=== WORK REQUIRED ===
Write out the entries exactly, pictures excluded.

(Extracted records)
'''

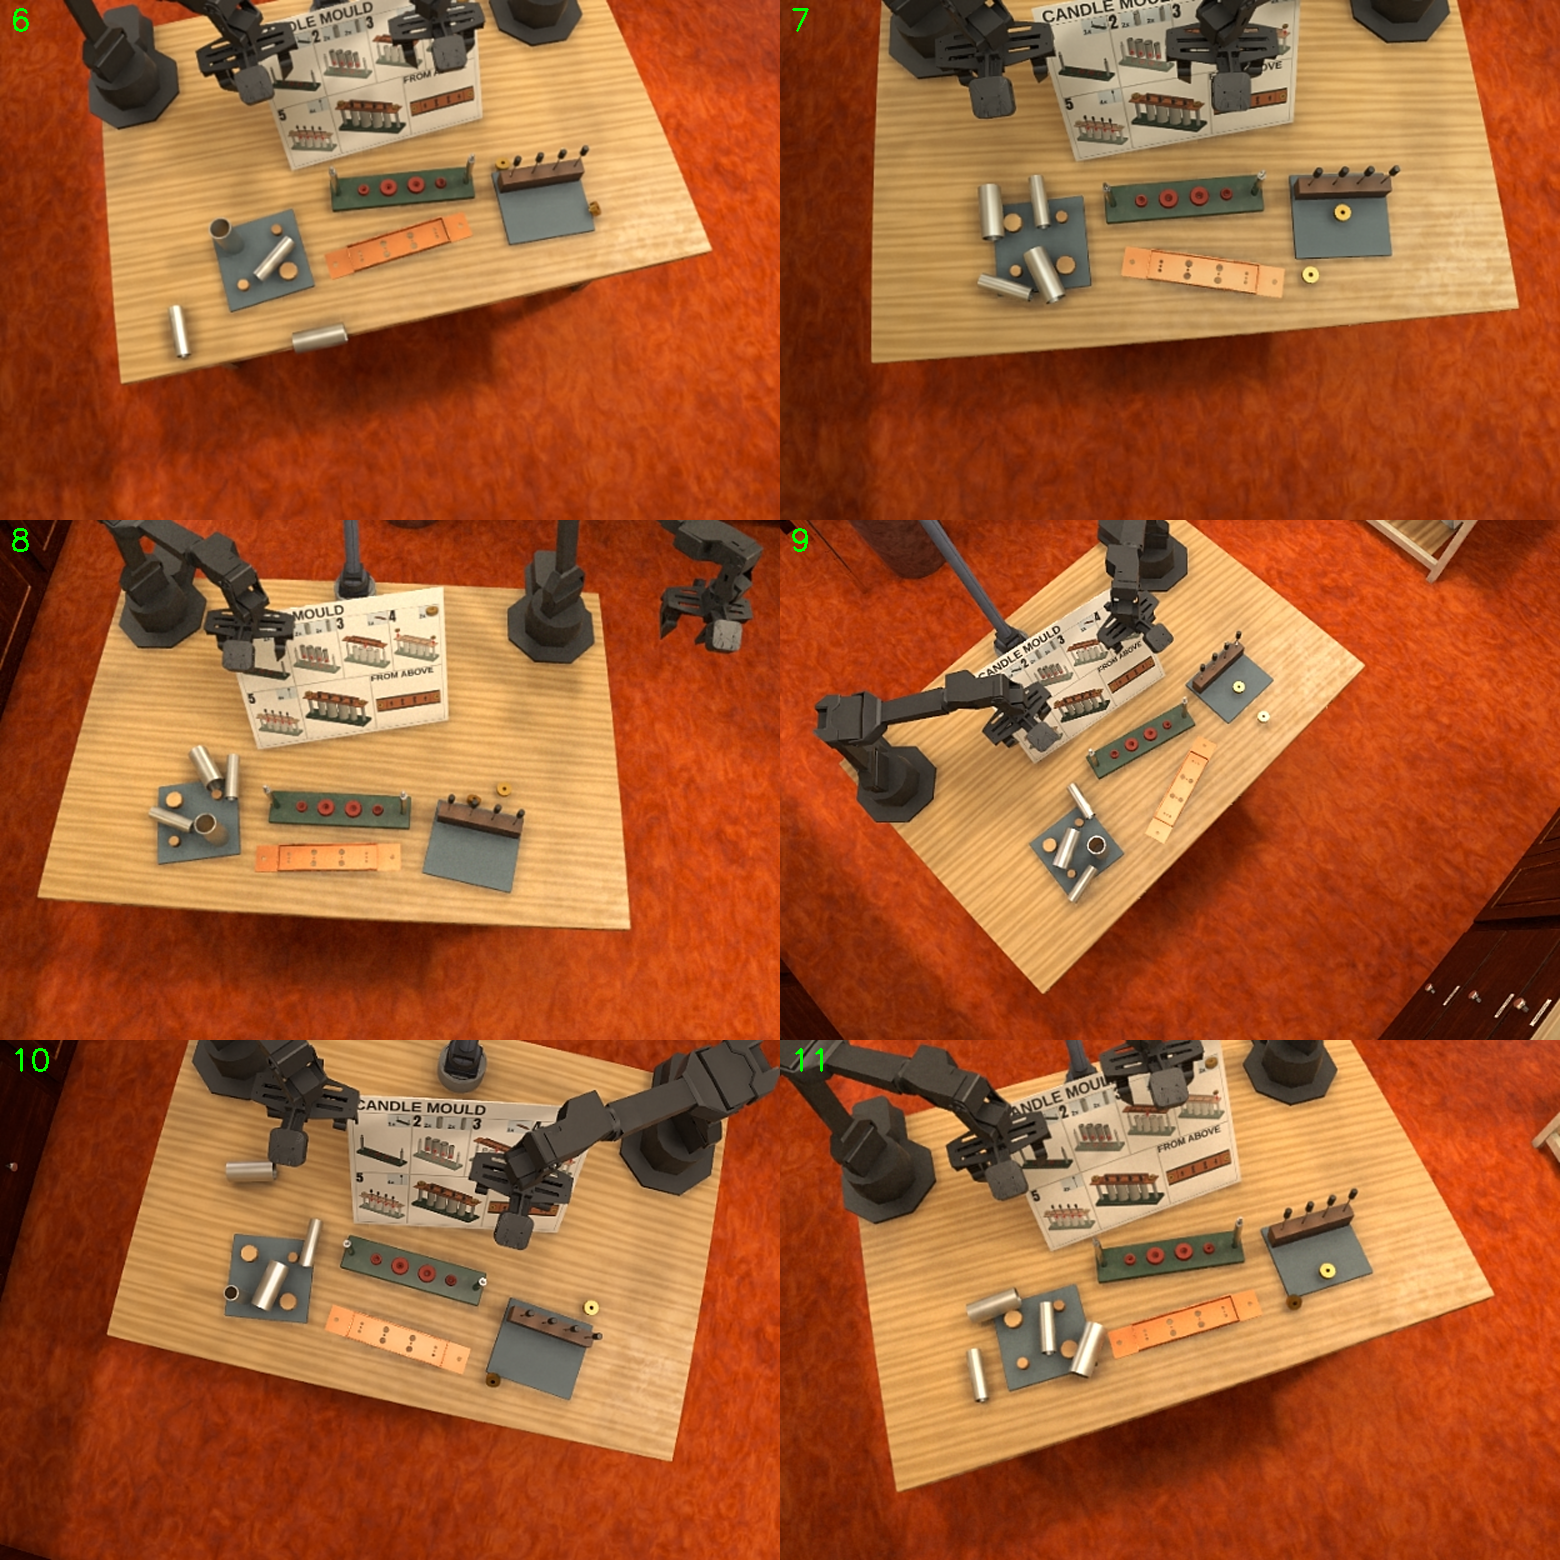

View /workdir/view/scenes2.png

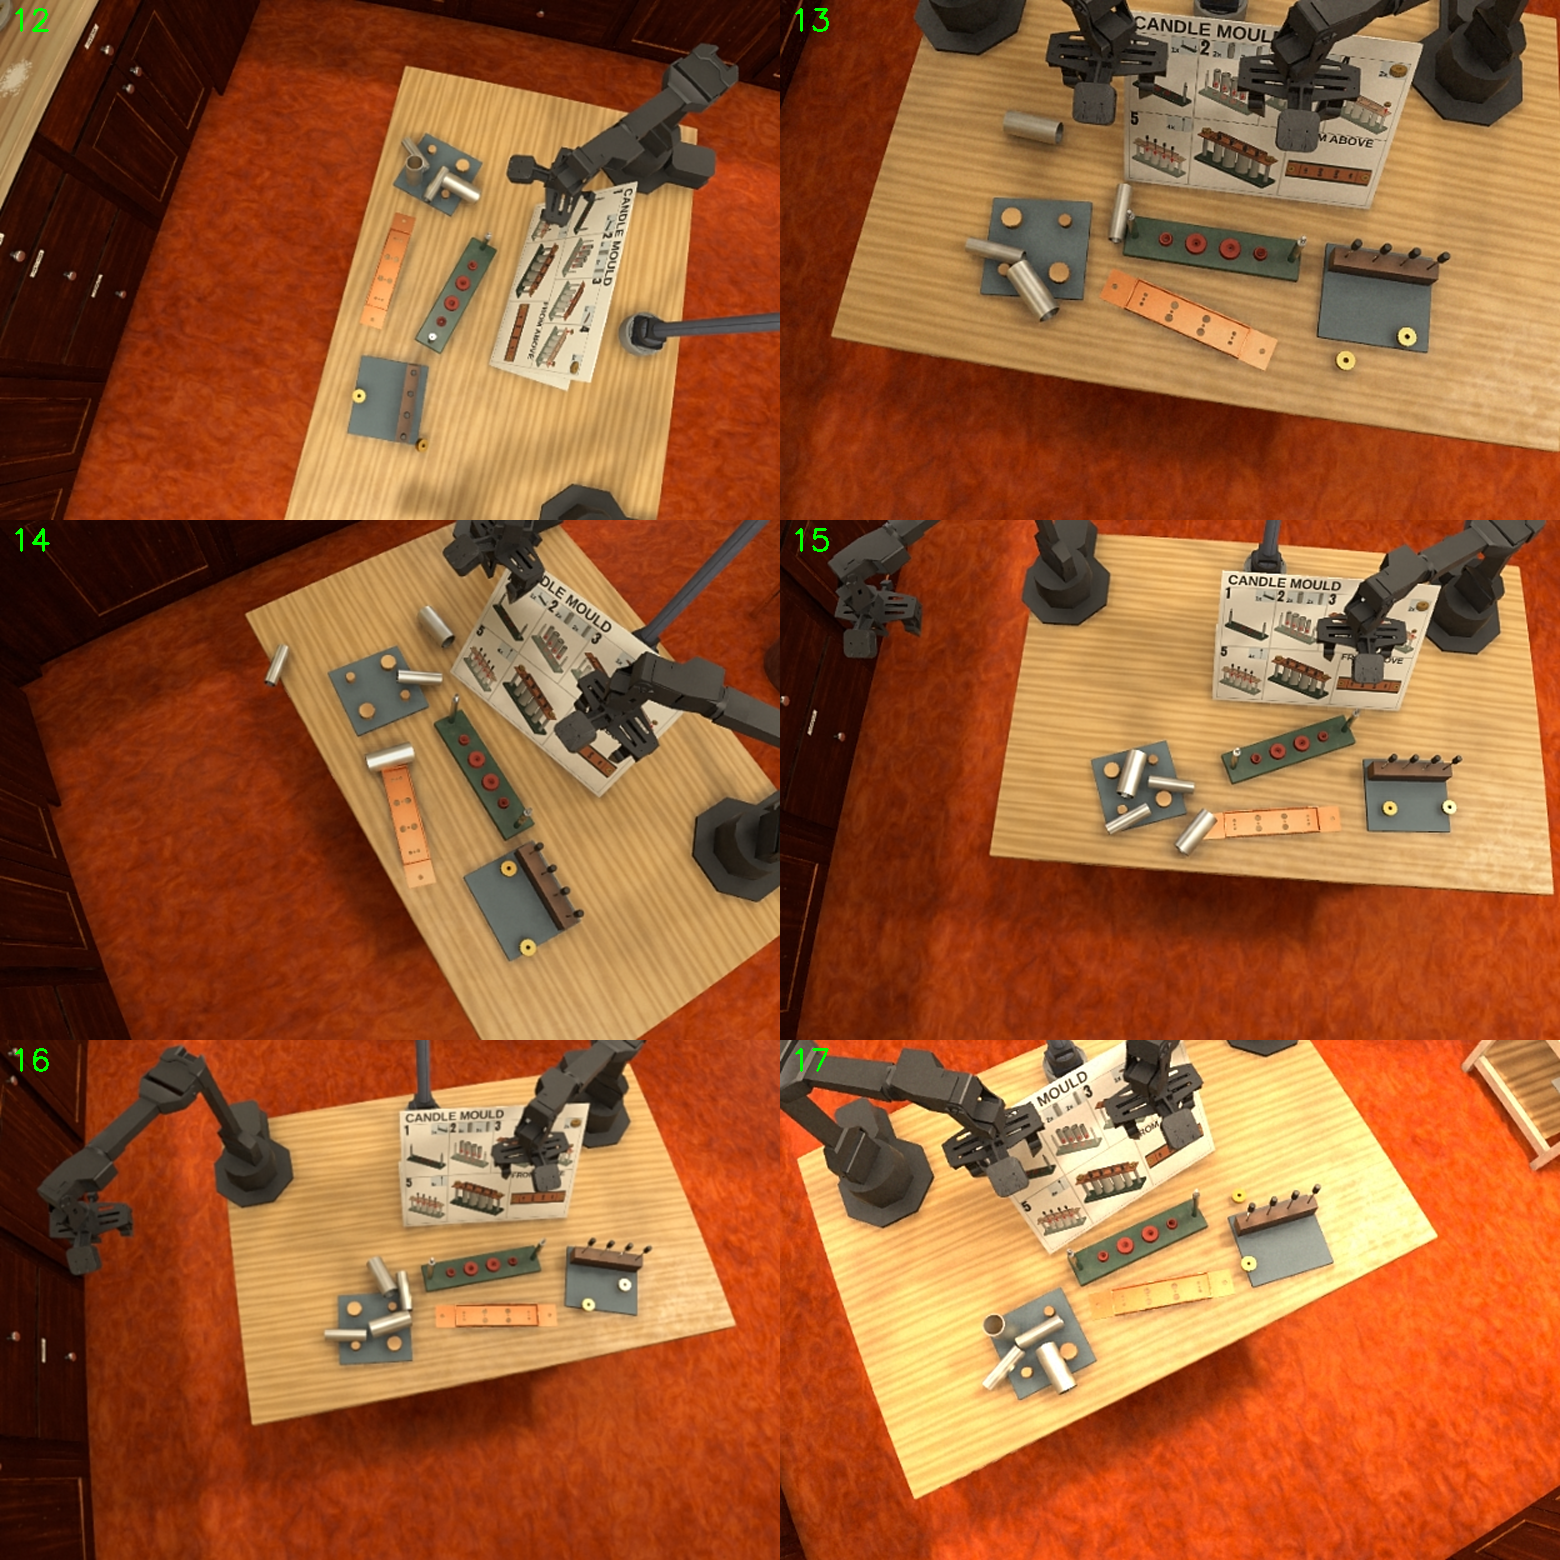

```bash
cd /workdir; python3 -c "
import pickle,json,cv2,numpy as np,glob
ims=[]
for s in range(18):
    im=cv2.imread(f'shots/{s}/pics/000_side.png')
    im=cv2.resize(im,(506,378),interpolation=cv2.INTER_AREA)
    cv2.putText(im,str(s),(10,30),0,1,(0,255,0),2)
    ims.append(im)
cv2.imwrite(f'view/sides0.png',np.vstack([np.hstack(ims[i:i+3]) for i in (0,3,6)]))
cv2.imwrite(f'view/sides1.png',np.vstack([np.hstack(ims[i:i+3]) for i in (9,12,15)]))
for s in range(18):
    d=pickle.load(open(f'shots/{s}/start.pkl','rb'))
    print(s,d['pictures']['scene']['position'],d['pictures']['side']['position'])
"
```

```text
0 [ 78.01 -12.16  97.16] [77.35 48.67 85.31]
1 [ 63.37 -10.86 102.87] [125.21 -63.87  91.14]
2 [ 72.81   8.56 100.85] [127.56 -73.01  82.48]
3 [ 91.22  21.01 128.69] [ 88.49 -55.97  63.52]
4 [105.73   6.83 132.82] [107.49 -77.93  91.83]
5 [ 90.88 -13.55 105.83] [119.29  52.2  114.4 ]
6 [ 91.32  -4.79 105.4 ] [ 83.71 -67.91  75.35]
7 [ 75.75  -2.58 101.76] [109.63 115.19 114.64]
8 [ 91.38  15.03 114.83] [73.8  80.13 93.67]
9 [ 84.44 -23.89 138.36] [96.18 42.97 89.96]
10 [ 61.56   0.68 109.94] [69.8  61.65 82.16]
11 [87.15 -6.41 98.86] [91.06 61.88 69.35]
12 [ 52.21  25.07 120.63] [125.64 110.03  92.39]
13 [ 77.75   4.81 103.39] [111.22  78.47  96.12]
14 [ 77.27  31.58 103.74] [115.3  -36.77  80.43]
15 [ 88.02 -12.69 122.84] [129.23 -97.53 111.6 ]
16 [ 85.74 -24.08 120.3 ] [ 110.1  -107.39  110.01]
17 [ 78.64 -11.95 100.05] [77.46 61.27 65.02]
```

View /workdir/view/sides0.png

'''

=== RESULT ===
View /workdir/view/scenes2.png


```bash
cd /workdir; python3 -c "
import pickle,json,cv2,numpy as np,glob
ims=[]
for s in range(18):
    im=cv2.imread(f'shots/{s}/pics/000_side.png')
    im=cv2.resize(im,(506,378),interpolation=cv2.INTER_AREA)
    cv2.putText(im,str(s),(10,30),0,1,(0,255,0),2)
    ims.append(im)
cv2.imwrite(f'view/sides0.png',np.vstack([np.hstack(ims[i:i+3]) for i in (0,3,6)]))
cv2.imwrite(f'view/sides1.png',np.vstack([np.hstack(ims[i:i+3]) for i in (9,12,15)]))
for s in range(18):
    d=pickle.load(open(f'shots/{s}/start.pkl','rb'))
    print(s,d['pictures']['scene']['position'],d['pictures']['side']['position'])
"
```

```text
0 [ 78.01 -12.16  97.16] [77.35 48.67 85.31]
1 [ 63.37 -10.86 102.87] [125.21 -63.87  91.14]
2 [ 72.81   8.56 100.85] [127.56 -73.01  82.48]
3 [ 91.22  21.01 128.69] [ 88.49 -55.97  63.52]
4 [105.73   6.83 132.82] [107.49 -77.93  91.83]
5 [ 90.88 -13.55 105.83] [119.29  52.2  114.4 ]
6 [ 91.32  -4.79 105.4 ] [ 83.71 -67.91  75.35]
7 [ 75.75  -2.58 101.76] [109.63 115.19 114.64]
8 [ 91.38  15.03 114.83] [73.8  80.13 93.67]
9 [ 84.44 -23.89 138.36] [96.18 42.97 89.96]
10 [ 61.56   0.68 109.94] [69.8  61.65 82.16]
11 [87.15 -6.41 98.86] [91.06 61.88 69.35]
12 [ 52.21  25.07 120.63] [125.64 110.03  92.39]
13 [ 77.75   4.81 103.39] [111.22  78.47  96.12]
14 [ 77.27  31.58 103.74] [115.3  -36.77  80.43]
15 [ 88.02 -12.69 122.84] [129.23 -97.53 111.6 ]
16 [ 85.74 -24.08 120.3 ] [ 110.1  -107.39  110.01]
17 [ 78.64 -11.95 100.05] [77.46 61.27 65.02]
```

View /workdir/view/sides0.png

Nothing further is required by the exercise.